Seguiu-se-lhe o Seminarista, paramentado de branco. Pegou no hissope, cheio de água benta, aspergiu os cantos da casa e igualmente exclamou em voz alta:
– “Boas Festas, Aleluia!“.
Dito isto, foi a cruz dada a beijar a todos os presentes que, colocados de pé em redor da mesa, a beijaram.
De seguida o representante do pároco cumprimentou todos os presentes e desejou, mais uma vez, “Boas Festas”. Idêntica postura tiveram os restantes elementos da comitiva.
Entretanto, em cima da mesa, que se encontrava cheia de iguarias, nomeadamente doces e amêndoas, havia uma “travesseira” bordada, onde o António Cubal colocou a cruz.
Nisto, o dono da casa convidou os presentes a servirem-se da comida e bebida expostas, o que foi aceite.
Retiraram, sobretudo amêndoas. Estas haviam de servir para distribuir pelas crianças que se encontravam nas outras habitações ou que iam aparecendo ao longo das ruas, o que as deixava satisfeitas.
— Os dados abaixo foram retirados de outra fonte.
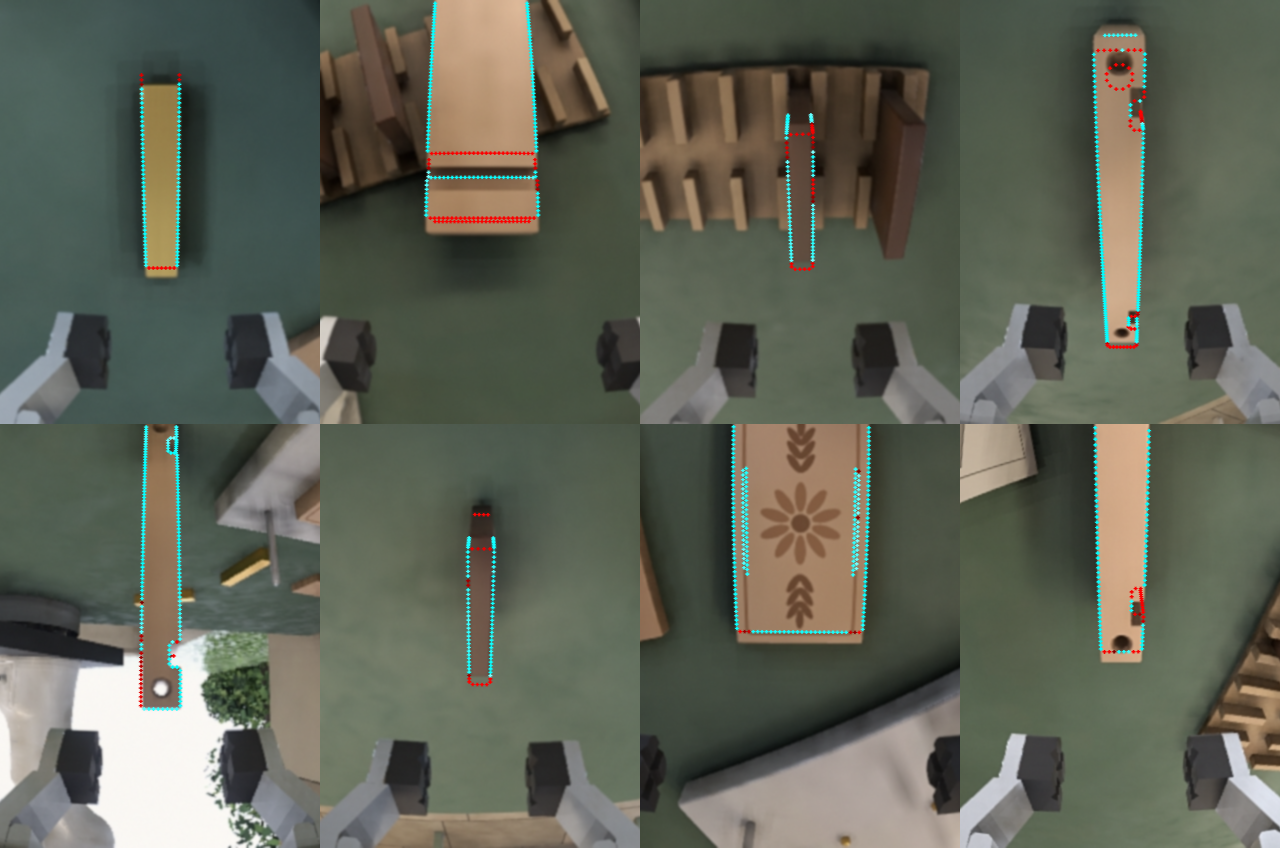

Recolhido de cima da mesa o envelope com o dinheiro da oferta, por um elemento da comissão local, trocadas palavras de circunstância e apresentados os cumprimentos, a comitiva rumou à casa seguinte onde o ritual se repetiu.
A excepção foi para as residências onde havia pessoas enfermas ou encamadas. Aqui a demora foi maior e muito mais atenciosa.
O AMBIENTE ENVOLVENTE.
Pese embora o facto de o dia se ter apresentado chuvoso, a comitiva era esperada e desejada pelos moradores. Prova disso estava na forma cuidada como prepararam e embelezaram as residências e pela maneira como estavam vestidos em traje domingueiro.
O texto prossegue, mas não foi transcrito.